Формально отношения с Константинопольским Патриархатом в то время уже были восстановлены. Более того, с 1946 по 1948 год Фанар возглавлял Патриарх Максим V, на фоне предшественников и преемников лояльно относившийся к Русской Церкви. И именно это категорически не нравилось всё тому же Западу, который сначала надавил на Патриарха Максима, чтобы он не допустил проведения в Москве в 1948 году Всеправославного Собора, а затем его и вовсе свергли с Патриаршего престола. Из США личным спецбортом президента Трумэна был прислан будущий Константинопольский патриарх Афинагор (Спиру), убеждённый либеральный обновленец, учитель сегодняшнего главы Фанара патриарха Варфоломея (Архондониса).

Будущий патриарх Афинагор и президент США Гарри Трумэн. Фото: Keystone Pictures USA/Globallookpress

Главному церковному событию 1948 года уже посвящено немало публикаций, в том числе и на страницах нашего издания. Стоит напомнить, что тогда Московский Патриархат вполне мог обрести Вселенский статус. Советское руководство этому не препятствовало, напротив, эта идея была ему вполне близка в сугубо прагматических целях политического укрепления на Балканах и Ближнем Востоке. Так, в самом начале 1947 года председатель Совета по делам Русской Православной Церкви Георгий Карпов представил в ЦК отчёт об итогах работы за 1946 год, в котором были такие строки (цитируем с сохранением орфографии оригинала):

Русская православная церковь, получившая самостоятельность (автокефальность) в 1448 году, занимает среди всех автокефальных православных церквей мира лишь пятое место (в порядке очередности получения прав автокефалии). Между тем, её удельный вес в православном мире и возросший в последнее время авторитет дают основания к тому, чтобы она заняла первое место, хотя и не без некоторой борьбы.

Однако эти планы были сорваны греческими иерархами. Всеправославный Собор созван не был (его проигнорировали Восточные Патриархи). В итоге в Москве в 1948 году состоялось только Совещание Предстоятелей и представителей автокефальных Православных Церквей. Совещание, принявшее ряд важных резолюций с резкой критикой Ватикана, экуменизма, Англиканской церкви и подтверждением необходимости следовать православной Александрийской календарной Пасхалии.
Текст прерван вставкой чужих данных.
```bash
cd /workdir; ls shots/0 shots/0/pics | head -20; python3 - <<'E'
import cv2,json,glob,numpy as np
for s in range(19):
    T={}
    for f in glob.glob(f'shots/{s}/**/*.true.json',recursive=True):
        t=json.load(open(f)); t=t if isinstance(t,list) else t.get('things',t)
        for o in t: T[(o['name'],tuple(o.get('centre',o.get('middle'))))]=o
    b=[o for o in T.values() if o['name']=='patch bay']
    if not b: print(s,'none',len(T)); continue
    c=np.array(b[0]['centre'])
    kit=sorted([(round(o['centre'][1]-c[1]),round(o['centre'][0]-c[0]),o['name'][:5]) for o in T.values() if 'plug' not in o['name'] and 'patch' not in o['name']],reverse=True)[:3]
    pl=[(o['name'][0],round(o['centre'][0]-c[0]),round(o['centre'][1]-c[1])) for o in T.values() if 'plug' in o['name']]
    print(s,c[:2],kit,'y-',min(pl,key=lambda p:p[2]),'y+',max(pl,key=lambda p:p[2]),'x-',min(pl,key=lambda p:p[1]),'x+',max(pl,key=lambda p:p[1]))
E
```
Увы, с тех пор тот же Константинопольский Патриархат только утвердился в своих либерально-обновленческих позициях, а также уверенности, что обладает не только первенством чести, но и правом власти над другими Поместными Церквами. Что и привело сначала сам Фанар, а вслед за ним Элладскую и Александрийскую Церкви к отпадению в раскол, символически связанный с украинской псевдоправославной националистической сектой ПЦУ (также известной как СЦУ).